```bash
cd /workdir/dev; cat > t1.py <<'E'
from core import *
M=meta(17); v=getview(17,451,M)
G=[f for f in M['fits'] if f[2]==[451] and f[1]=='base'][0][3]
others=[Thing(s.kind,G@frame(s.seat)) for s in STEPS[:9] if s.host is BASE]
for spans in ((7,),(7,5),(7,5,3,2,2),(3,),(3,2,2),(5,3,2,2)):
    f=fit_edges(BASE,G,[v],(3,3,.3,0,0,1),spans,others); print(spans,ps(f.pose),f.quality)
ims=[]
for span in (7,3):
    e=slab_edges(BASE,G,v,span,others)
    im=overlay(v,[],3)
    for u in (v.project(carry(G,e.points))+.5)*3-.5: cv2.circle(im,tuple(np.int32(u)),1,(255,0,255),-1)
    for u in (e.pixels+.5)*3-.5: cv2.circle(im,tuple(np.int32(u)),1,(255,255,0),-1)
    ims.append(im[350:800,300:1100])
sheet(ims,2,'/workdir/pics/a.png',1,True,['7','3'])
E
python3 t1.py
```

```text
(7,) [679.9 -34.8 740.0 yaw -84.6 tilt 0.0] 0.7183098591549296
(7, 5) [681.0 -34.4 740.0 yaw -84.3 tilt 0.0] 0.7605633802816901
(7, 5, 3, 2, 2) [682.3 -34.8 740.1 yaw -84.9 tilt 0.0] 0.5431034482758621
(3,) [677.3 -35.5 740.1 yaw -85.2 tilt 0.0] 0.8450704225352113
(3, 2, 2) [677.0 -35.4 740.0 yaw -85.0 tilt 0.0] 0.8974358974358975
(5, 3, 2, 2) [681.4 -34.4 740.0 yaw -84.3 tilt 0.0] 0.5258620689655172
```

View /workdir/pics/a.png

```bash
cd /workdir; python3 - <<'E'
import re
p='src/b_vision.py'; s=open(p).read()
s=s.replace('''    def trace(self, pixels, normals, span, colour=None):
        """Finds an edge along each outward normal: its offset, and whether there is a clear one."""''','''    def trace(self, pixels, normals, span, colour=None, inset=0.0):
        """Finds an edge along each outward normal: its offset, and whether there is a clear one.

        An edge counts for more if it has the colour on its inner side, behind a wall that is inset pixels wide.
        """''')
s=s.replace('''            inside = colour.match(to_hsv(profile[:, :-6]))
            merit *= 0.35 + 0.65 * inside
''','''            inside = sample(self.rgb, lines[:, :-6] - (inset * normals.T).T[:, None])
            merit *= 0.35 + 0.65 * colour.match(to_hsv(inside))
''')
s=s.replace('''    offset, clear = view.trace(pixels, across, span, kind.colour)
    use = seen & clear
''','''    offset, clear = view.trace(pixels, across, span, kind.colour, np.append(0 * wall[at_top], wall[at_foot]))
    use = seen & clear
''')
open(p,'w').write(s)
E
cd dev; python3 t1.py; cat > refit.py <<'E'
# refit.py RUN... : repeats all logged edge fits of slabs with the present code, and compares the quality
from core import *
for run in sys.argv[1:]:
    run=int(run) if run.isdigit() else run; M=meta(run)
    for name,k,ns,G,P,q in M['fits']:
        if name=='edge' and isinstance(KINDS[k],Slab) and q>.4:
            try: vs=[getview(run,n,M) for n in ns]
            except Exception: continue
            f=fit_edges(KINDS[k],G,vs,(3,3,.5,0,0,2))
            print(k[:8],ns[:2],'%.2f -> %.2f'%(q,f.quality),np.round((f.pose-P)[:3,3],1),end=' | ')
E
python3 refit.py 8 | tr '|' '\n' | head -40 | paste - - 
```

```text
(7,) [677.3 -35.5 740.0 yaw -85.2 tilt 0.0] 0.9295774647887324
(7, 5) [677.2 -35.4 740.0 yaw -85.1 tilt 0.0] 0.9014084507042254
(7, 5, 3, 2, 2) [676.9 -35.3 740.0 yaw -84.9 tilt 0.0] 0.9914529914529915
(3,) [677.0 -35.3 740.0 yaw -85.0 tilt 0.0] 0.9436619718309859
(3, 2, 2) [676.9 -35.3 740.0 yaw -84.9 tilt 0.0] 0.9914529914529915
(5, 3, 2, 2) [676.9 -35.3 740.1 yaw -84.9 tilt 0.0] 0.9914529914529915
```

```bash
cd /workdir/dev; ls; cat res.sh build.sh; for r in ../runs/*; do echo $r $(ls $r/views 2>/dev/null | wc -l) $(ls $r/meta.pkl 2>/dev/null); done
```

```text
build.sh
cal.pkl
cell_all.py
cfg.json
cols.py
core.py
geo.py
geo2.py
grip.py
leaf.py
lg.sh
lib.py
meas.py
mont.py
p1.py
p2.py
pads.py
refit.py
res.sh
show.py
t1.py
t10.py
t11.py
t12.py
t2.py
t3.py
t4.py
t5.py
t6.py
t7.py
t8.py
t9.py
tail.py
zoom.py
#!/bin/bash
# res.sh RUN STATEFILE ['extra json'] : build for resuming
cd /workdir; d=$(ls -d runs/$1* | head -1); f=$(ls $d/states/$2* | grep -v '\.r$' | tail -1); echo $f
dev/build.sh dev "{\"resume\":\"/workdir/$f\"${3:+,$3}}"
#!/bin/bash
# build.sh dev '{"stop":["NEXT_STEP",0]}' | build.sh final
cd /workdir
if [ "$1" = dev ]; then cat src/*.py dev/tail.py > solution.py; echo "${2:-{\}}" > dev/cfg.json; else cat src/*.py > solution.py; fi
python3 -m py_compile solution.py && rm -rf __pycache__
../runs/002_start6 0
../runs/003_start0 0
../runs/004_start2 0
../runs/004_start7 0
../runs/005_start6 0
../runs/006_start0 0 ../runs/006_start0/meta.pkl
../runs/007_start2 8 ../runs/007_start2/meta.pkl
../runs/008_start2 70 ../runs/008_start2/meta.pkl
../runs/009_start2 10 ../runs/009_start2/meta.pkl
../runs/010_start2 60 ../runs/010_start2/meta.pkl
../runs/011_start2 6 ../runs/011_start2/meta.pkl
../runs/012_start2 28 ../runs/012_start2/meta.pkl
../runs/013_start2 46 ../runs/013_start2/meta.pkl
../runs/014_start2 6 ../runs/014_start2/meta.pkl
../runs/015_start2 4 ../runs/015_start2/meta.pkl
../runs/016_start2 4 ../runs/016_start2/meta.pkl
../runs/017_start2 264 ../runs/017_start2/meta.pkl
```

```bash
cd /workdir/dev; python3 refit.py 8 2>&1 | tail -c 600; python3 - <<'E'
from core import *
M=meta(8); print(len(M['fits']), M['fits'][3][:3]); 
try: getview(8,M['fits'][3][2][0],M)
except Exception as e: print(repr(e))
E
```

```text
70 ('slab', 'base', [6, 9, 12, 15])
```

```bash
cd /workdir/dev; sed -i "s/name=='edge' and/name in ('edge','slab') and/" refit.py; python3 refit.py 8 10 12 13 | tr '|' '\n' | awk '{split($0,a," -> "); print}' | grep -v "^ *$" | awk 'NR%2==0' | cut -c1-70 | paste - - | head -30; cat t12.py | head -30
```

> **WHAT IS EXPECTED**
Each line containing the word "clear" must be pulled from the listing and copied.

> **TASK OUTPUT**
        """Finds an edge along each outward normal: its offset, and whether there is a clear one."""''','''    def trace(self, pixels, normals, span, colour=None, inset=0.0):
        """Finds an edge along each outward normal: its offset, and whether there is a clear one.
s=s.replace('''    offset, clear = view.trace(pixels, across, span, kind.colour)
    use = seen & clear
''','''    offset, clear = view.trace(pixels, across, span, kind.colour, np.append(0 * wall[at_top], wall[at_foot]))
    use = seen & clear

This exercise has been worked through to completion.